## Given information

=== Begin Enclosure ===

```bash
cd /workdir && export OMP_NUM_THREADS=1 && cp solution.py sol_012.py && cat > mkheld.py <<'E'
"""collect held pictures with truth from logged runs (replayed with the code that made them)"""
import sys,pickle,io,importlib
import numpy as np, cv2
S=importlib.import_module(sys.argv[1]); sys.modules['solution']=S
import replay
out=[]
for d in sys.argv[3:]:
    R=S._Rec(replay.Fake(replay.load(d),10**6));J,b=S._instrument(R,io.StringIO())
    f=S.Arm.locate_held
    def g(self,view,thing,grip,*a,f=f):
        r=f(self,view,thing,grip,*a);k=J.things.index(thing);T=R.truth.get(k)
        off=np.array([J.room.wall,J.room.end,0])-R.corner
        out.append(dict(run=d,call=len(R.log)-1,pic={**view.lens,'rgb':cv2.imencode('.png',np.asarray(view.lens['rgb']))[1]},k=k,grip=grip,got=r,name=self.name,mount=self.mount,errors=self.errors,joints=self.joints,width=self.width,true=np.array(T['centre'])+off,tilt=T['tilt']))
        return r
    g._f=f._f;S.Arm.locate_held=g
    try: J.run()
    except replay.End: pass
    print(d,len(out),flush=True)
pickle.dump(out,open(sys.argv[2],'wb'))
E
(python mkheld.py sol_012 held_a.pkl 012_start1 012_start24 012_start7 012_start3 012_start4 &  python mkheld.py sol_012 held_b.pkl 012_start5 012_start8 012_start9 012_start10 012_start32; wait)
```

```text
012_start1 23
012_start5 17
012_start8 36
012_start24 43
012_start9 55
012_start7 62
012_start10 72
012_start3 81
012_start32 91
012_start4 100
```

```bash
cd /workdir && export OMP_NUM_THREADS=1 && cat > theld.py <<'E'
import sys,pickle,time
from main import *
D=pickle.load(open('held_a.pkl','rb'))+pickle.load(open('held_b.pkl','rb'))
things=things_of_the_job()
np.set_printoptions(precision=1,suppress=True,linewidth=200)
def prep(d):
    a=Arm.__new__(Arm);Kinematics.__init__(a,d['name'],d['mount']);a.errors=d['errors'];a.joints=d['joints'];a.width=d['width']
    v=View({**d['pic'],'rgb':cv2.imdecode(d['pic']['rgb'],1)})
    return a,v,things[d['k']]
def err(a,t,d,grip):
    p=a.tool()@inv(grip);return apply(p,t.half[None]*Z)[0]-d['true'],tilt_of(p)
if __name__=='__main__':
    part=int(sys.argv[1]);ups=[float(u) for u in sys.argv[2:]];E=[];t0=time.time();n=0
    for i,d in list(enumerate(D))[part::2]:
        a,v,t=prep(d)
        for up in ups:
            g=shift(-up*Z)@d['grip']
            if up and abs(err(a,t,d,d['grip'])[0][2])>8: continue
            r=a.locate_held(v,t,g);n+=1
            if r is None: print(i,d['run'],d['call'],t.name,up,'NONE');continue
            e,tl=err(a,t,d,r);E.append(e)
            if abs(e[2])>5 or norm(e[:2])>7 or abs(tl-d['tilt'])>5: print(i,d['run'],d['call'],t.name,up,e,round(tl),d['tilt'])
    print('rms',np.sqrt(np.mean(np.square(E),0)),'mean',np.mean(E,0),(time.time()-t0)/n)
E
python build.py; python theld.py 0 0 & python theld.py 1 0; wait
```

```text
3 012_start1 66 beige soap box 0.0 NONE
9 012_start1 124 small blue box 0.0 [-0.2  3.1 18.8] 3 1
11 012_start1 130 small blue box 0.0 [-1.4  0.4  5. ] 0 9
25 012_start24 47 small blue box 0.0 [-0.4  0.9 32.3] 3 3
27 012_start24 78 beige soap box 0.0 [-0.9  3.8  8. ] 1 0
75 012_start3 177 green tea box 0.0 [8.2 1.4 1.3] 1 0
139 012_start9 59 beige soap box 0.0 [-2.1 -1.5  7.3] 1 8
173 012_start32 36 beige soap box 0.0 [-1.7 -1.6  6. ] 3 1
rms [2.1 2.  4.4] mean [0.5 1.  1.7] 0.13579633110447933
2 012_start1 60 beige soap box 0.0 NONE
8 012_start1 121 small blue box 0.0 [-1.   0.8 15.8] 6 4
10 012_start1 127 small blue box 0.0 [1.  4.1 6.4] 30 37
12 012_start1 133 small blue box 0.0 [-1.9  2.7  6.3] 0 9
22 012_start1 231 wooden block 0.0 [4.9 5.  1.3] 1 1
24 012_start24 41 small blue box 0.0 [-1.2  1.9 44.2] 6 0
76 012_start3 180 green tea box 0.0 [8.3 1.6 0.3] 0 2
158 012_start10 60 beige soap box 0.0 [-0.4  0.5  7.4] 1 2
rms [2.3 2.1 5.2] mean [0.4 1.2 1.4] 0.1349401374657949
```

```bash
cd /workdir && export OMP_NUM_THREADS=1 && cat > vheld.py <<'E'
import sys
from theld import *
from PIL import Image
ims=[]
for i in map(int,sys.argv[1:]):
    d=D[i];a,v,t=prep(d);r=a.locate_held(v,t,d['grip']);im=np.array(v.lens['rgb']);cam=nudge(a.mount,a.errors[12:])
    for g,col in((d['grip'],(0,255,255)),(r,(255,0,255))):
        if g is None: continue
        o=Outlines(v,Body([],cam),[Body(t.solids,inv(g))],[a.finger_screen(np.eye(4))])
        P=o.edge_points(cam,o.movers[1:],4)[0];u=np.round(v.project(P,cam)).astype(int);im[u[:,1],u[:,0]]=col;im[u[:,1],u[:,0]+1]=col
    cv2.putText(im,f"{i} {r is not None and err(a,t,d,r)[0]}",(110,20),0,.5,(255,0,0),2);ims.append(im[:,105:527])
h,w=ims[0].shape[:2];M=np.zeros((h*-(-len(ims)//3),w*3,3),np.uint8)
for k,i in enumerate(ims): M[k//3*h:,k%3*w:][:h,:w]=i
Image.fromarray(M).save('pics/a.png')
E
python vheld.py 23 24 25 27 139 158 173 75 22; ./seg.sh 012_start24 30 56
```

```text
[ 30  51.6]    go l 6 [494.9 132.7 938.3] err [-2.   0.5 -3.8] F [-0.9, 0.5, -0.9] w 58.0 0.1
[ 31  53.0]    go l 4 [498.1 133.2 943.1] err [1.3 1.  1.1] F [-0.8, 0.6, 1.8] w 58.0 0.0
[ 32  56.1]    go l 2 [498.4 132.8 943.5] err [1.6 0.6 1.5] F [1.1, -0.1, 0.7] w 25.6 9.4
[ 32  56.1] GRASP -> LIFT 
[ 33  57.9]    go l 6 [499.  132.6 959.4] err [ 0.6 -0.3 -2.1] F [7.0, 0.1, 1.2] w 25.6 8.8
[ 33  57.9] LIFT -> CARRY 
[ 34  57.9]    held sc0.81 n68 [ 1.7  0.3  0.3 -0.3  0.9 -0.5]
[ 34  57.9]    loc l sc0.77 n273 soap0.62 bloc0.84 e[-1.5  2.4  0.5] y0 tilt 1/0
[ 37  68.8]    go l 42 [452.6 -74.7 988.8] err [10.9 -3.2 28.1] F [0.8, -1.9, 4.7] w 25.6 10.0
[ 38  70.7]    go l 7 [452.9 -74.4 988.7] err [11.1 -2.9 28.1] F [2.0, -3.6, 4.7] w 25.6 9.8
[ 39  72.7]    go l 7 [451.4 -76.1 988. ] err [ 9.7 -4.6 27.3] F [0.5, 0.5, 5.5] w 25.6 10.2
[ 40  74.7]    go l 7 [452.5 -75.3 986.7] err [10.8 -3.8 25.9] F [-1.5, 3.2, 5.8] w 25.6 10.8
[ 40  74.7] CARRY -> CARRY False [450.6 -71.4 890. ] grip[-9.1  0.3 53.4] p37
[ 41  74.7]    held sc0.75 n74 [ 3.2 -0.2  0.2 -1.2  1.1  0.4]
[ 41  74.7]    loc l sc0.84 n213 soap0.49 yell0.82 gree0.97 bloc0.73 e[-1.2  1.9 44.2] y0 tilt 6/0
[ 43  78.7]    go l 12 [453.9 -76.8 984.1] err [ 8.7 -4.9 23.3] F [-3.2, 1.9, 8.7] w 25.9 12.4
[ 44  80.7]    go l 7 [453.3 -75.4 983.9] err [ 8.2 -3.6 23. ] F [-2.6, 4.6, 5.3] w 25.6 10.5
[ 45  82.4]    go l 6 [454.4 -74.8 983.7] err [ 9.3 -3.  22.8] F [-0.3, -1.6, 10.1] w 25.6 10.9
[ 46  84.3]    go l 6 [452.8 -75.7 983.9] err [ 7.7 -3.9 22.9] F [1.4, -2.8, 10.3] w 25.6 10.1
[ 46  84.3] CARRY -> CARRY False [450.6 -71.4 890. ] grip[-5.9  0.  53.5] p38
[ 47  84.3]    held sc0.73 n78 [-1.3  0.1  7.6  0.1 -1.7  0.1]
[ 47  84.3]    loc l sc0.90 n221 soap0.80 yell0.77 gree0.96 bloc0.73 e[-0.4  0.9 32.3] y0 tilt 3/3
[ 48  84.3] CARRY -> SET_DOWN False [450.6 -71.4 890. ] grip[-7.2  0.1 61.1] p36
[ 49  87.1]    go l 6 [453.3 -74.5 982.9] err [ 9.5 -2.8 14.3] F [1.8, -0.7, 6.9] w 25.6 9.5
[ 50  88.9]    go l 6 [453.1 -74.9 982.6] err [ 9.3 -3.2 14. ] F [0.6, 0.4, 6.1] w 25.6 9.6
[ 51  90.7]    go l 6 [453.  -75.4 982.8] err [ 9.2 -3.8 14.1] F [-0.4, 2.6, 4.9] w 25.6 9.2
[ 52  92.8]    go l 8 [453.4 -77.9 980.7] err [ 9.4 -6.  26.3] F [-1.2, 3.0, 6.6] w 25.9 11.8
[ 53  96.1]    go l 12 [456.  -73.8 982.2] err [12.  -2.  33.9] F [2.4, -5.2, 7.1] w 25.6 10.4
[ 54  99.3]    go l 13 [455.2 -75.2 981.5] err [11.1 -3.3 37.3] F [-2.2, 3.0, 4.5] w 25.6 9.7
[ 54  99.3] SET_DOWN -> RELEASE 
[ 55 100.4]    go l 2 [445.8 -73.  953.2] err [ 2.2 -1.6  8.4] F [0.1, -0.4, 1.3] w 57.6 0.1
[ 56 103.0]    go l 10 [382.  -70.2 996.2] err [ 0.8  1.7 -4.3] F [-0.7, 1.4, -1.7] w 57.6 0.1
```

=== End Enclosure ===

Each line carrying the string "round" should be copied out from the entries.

            if abs(e[2])>5 or norm(e[:2])>7 or abs(tl-d['tilt'])>5: print(i,d['run'],d['call'],t.name,up,e,round(tl),d['tilt'])
        P=o.edge_points(cam,o.movers[1:],4)[0];u=np.round(v.project(P,cam)).astype(int);im[u[:,1],u[:,0]]=col;im[u[:,1],u[:,0]+1]=col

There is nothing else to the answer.